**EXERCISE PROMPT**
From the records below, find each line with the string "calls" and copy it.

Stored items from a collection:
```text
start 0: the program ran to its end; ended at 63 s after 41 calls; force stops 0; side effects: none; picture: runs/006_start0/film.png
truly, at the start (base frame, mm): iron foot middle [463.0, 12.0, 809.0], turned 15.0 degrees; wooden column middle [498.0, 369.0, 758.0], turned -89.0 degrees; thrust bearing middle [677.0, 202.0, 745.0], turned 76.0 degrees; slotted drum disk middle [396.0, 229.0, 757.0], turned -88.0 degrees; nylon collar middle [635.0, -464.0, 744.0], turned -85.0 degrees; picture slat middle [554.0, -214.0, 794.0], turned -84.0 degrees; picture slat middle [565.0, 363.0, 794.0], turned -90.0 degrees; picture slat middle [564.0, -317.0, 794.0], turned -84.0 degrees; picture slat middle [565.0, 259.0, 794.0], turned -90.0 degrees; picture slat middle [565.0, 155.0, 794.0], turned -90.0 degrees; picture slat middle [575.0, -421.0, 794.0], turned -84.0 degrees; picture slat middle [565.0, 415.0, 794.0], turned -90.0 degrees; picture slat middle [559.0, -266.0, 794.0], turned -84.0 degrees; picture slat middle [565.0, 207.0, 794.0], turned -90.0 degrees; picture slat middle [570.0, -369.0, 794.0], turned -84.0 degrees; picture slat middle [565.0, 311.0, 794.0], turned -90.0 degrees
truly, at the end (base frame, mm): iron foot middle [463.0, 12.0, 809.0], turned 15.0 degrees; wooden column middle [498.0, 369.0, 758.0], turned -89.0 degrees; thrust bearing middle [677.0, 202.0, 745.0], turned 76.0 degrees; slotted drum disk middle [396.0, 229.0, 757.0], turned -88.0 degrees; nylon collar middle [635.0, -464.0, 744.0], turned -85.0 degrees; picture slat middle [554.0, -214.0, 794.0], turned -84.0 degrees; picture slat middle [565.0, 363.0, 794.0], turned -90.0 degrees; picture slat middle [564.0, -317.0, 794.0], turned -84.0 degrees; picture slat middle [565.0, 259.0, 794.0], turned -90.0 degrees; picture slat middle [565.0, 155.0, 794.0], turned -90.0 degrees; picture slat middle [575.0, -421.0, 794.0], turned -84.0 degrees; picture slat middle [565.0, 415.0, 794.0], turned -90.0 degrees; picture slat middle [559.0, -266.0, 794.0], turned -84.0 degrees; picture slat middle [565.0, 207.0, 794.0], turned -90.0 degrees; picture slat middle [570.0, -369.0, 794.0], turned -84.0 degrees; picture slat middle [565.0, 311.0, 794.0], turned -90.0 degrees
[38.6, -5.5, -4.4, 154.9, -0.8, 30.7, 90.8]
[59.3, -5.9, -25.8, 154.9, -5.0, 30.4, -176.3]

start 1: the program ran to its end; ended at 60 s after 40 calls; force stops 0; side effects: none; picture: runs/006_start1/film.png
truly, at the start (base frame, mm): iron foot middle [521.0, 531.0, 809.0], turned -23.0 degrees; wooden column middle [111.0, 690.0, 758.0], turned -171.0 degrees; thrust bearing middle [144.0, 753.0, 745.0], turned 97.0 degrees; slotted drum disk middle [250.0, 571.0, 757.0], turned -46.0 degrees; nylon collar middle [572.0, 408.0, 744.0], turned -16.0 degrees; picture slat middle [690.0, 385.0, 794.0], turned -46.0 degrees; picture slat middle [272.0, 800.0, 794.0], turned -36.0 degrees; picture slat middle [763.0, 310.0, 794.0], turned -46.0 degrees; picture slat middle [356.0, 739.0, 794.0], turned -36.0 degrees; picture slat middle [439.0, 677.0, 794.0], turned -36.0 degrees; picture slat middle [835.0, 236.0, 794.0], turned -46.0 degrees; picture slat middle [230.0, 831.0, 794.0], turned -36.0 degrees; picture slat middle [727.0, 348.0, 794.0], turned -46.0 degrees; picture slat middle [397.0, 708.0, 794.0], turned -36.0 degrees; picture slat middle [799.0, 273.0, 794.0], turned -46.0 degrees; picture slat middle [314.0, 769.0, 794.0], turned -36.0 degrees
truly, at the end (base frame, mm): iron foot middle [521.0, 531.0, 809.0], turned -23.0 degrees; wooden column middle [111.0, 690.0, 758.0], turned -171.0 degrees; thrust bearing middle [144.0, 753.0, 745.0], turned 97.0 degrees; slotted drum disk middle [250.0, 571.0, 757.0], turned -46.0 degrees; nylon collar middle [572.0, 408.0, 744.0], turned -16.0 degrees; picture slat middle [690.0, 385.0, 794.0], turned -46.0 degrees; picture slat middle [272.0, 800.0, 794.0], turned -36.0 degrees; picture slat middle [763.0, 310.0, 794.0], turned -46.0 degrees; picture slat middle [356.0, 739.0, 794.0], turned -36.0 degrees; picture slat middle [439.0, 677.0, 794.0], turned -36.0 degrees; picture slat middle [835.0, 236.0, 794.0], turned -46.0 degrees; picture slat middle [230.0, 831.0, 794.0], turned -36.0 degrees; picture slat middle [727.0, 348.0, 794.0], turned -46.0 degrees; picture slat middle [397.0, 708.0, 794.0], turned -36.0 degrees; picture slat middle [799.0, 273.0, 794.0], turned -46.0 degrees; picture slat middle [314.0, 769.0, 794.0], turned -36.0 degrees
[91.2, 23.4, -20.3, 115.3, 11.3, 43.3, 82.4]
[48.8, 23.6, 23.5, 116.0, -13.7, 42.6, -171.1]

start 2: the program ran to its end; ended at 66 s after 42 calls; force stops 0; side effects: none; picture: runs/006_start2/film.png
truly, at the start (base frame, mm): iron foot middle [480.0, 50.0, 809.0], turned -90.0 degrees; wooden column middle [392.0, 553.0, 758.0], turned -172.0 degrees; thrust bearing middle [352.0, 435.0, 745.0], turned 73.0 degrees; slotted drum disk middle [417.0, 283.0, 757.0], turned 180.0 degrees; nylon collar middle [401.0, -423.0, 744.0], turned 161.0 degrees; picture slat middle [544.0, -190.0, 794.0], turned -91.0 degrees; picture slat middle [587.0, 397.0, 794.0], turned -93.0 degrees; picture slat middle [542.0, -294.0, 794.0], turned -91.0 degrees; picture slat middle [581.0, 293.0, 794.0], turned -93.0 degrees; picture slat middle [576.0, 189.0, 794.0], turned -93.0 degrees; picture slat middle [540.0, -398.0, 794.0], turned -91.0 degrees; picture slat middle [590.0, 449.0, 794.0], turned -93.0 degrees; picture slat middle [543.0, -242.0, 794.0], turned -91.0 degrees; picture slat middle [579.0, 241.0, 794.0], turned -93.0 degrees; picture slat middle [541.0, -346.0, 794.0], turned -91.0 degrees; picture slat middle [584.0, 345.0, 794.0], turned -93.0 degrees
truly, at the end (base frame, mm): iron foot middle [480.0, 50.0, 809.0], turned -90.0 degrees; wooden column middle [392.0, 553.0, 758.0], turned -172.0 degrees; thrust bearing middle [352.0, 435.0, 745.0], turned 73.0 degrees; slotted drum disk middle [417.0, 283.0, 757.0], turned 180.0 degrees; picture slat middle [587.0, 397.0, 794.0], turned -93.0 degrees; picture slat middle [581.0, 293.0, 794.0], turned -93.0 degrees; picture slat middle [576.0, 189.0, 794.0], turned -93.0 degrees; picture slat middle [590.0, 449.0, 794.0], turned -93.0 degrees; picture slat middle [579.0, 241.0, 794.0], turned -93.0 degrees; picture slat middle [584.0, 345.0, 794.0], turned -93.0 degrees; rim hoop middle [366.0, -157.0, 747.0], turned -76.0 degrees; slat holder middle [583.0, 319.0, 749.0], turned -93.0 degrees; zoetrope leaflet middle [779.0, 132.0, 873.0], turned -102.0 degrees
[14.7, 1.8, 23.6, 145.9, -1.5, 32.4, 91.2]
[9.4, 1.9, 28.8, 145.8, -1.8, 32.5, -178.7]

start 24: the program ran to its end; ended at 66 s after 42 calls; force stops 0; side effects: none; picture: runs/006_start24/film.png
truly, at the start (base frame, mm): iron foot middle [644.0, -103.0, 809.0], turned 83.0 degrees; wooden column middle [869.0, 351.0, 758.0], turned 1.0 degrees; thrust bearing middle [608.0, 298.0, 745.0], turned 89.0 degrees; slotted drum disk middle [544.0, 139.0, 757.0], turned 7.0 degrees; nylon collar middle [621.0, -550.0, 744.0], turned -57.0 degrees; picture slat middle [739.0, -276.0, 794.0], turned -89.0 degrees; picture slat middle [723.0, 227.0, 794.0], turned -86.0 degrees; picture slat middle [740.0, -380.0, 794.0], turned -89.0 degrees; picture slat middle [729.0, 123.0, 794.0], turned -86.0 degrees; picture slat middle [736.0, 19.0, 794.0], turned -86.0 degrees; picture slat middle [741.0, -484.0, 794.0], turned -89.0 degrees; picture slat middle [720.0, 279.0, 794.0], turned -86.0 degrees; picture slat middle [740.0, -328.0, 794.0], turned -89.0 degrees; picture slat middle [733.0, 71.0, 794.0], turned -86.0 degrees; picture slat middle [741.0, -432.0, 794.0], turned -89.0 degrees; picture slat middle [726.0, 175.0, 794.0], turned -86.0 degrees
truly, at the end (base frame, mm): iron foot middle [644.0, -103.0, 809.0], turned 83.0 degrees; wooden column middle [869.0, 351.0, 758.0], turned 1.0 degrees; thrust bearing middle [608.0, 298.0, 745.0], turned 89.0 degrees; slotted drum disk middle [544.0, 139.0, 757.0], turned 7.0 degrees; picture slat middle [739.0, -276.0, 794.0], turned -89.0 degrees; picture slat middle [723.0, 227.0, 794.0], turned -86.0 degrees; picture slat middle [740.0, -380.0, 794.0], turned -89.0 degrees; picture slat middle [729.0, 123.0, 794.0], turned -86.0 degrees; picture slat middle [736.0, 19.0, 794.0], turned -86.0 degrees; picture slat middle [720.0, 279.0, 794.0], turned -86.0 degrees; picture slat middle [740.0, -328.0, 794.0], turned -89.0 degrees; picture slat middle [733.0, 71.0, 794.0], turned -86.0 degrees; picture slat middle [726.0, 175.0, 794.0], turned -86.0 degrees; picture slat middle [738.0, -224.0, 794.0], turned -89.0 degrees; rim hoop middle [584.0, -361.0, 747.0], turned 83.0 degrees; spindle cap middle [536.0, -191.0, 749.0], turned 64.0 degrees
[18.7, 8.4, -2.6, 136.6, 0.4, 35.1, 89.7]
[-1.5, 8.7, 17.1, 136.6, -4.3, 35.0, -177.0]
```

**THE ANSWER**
start 0: the program ran to its end; ended at 63 s after 41 calls; force stops 0; side effects: none; picture: runs/006_start0/film.png
start 1: the program ran to its end; ended at 60 s after 40 calls; force stops 0; side effects: none; picture: runs/006_start1/film.png
start 2: the program ran to its end; ended at 66 s after 42 calls; force stops 0; side effects: none; picture: runs/006_start2/film.png
start 24: the program ran to its end; ended at 66 s after 42 calls; force stops 0; side effects: none; picture: runs/006_start24/film.png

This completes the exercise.